As Delta variant cases exploded, so did the number of people seeking monoclonal antibodies to treat their infections.

That has created a problem.

Right now, 70 percent of the nation’s monoclonal antibody doses are going to seven states in the south, which have experienced a surge in cases, including Tennessee and Mississippi.

“Because of the uptick in cases there appears to be a shortage,” said Mississippi Gov. Tate Reeves. “It’s unfortunate, but there’s not really an open market to get these monoclonal antibodies, which creates a real challenge for us.”

Reeves is not thrilled with how the Biden administration plans to deal with the shortage.

While the administration hasn’t spoken publicly about the plan, the Washington Post detailed how the new policy will work.

Instead of states and hospitals ordering directly from the manufacturer, the federal government will review their requests and determine how many doses each state gets, all but certain to lead to cuts.

About 150,000 doses are allocated each week nationwide.

“It is not right for the administration to be taking away Mississippi’s allocation. They know that. We’ve alerted them to that and we hope they will not do it,” Reeves said.

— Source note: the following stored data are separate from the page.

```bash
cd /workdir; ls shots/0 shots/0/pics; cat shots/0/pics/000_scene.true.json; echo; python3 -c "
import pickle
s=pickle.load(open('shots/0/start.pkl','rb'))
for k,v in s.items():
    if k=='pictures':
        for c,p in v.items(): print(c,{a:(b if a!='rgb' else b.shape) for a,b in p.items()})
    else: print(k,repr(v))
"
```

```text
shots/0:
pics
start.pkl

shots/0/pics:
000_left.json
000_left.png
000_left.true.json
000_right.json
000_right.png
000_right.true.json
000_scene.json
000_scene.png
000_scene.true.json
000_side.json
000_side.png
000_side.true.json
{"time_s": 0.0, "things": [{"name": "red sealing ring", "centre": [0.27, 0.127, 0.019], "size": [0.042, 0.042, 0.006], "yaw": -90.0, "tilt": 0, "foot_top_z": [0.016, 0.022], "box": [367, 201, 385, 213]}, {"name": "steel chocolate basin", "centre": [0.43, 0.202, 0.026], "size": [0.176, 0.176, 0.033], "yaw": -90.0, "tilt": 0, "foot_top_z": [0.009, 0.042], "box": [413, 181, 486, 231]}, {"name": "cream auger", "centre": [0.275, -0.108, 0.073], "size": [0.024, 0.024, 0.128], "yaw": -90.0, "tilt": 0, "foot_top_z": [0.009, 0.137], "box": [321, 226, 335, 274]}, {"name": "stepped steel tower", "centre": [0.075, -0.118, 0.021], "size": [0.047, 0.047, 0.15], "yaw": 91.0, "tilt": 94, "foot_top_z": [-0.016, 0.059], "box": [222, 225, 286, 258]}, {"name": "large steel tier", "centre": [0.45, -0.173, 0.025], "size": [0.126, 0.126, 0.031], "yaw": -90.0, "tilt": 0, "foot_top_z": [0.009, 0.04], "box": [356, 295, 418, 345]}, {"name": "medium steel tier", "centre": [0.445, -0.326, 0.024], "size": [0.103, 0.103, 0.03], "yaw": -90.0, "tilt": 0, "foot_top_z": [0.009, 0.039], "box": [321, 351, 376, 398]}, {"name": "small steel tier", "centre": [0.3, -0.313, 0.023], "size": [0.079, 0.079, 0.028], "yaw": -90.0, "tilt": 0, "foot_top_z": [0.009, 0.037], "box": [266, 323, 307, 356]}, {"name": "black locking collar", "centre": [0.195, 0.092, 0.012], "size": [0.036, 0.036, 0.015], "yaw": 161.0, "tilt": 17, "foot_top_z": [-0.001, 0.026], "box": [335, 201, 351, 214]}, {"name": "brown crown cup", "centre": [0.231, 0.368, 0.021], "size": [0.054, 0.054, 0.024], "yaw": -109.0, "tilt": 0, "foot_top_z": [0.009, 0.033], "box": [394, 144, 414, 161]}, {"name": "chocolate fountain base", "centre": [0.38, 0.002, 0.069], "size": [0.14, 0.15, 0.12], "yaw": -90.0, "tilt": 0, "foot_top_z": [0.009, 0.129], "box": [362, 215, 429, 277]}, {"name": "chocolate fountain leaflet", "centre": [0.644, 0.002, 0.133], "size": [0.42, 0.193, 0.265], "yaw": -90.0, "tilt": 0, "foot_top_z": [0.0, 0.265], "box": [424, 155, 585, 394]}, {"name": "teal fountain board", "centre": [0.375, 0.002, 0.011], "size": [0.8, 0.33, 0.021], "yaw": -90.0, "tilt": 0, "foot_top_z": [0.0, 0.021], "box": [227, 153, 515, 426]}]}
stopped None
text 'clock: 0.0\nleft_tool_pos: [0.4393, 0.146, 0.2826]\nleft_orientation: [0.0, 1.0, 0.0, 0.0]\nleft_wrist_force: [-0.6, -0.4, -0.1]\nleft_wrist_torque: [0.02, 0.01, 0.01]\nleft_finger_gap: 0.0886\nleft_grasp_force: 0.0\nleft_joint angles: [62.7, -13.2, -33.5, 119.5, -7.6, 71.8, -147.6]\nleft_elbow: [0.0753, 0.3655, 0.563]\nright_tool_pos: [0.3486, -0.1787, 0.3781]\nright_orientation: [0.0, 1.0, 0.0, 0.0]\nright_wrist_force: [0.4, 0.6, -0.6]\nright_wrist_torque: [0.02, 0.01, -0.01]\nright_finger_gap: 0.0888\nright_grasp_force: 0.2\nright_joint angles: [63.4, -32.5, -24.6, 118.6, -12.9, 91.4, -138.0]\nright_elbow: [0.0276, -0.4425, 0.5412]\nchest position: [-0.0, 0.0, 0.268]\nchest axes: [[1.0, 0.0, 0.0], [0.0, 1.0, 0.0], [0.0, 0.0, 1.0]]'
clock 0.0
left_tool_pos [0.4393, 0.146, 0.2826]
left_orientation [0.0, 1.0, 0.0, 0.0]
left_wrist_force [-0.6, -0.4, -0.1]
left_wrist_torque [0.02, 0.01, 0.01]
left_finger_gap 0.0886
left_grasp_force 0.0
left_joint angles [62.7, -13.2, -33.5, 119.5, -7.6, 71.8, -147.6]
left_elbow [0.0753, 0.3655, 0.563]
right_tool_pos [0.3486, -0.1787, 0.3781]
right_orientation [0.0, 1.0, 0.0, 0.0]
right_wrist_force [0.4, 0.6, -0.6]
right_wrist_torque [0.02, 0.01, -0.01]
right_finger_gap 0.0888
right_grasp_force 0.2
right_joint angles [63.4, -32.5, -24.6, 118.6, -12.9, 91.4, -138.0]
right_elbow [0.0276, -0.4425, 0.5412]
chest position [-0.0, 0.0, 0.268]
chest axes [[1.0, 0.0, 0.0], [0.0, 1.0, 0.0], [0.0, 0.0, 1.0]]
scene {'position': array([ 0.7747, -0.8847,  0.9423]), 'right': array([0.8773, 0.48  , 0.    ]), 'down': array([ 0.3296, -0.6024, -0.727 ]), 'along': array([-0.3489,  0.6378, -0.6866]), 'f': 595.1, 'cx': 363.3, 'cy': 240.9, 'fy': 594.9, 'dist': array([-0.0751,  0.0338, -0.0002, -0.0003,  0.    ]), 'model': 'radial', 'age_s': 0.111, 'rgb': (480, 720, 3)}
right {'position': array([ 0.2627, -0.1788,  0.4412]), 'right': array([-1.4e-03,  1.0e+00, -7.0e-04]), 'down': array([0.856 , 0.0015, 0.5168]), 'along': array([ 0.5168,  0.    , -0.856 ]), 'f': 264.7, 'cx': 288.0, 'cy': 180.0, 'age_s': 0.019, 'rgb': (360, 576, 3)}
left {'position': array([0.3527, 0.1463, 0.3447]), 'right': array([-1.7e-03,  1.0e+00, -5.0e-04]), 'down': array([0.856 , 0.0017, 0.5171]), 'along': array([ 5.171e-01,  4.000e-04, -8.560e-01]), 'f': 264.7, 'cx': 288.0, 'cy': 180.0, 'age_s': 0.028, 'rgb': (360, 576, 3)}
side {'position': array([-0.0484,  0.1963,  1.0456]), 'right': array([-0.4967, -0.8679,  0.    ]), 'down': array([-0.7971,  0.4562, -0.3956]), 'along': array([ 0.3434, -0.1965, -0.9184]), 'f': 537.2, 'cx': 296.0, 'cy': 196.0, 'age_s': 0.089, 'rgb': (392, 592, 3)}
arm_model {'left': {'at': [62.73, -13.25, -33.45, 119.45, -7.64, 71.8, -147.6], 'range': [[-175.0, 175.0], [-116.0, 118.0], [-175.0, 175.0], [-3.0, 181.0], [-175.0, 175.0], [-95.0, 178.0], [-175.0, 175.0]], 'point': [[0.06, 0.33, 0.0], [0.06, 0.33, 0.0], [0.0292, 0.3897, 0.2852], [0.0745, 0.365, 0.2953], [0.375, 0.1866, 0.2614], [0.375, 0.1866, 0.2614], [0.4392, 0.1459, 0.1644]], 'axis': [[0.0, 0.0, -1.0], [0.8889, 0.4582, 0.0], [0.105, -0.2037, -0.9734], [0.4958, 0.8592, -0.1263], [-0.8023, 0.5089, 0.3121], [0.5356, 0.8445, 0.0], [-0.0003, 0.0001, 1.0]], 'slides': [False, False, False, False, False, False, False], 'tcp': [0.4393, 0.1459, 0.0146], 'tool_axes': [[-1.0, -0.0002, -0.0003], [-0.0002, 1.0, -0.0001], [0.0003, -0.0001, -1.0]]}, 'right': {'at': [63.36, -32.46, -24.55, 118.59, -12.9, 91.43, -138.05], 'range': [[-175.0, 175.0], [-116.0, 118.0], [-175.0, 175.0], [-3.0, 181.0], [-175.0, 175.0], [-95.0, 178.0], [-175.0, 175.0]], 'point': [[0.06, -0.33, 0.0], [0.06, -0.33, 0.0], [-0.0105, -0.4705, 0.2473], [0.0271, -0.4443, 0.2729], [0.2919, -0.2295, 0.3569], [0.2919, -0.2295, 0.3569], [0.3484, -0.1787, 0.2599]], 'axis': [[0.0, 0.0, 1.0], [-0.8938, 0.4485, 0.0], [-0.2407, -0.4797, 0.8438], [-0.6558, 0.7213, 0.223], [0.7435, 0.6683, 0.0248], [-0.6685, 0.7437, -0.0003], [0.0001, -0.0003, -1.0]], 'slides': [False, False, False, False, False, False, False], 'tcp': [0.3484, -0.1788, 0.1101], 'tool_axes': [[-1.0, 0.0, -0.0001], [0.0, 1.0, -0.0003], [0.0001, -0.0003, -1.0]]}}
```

Bill Christian, a spokesman for the Tennessee Department of Health, told Action News 5 state officials recently learned about the supply shortage.

“HHS recently informed states of disruptions to the federal supply chain for monoclonal antibody products,” said Christian. “Tennessee providers continue to offer this treatment statewide, although availability could be temporarily reduced. The Tennessee Department of Health is working closely with providers to prioritize distribution to patients at highest risk for hospitalization and death from COVID-19.”

Christian told the Washington Post because of the policy change “patients are being turned away, and appointments are canceled due to a lack of clarity on when treatment will be available.”

In Arkansas, Baptist Memorial Hospital -Crittenden said it would have to reduce its appointments due to limited supply coming into that state.

Infectious disease expert Dr. Steve Threlkeld, with Baptist Memorial Hospital-Memphis, says while the monoclonal antibodies have helped people, vaccination remains the best defense.

“We don’t want to limit monoclonal antibody use to anyone,” said Threlkeld. “At the same time, I think it’s important that we act responsibly as states, as individuals in these states, to get our vaccinations and not use those monoclonal antibodies as some sort of fallback therapy because we didn’t bother to do the things to prevent the infection in the first place.”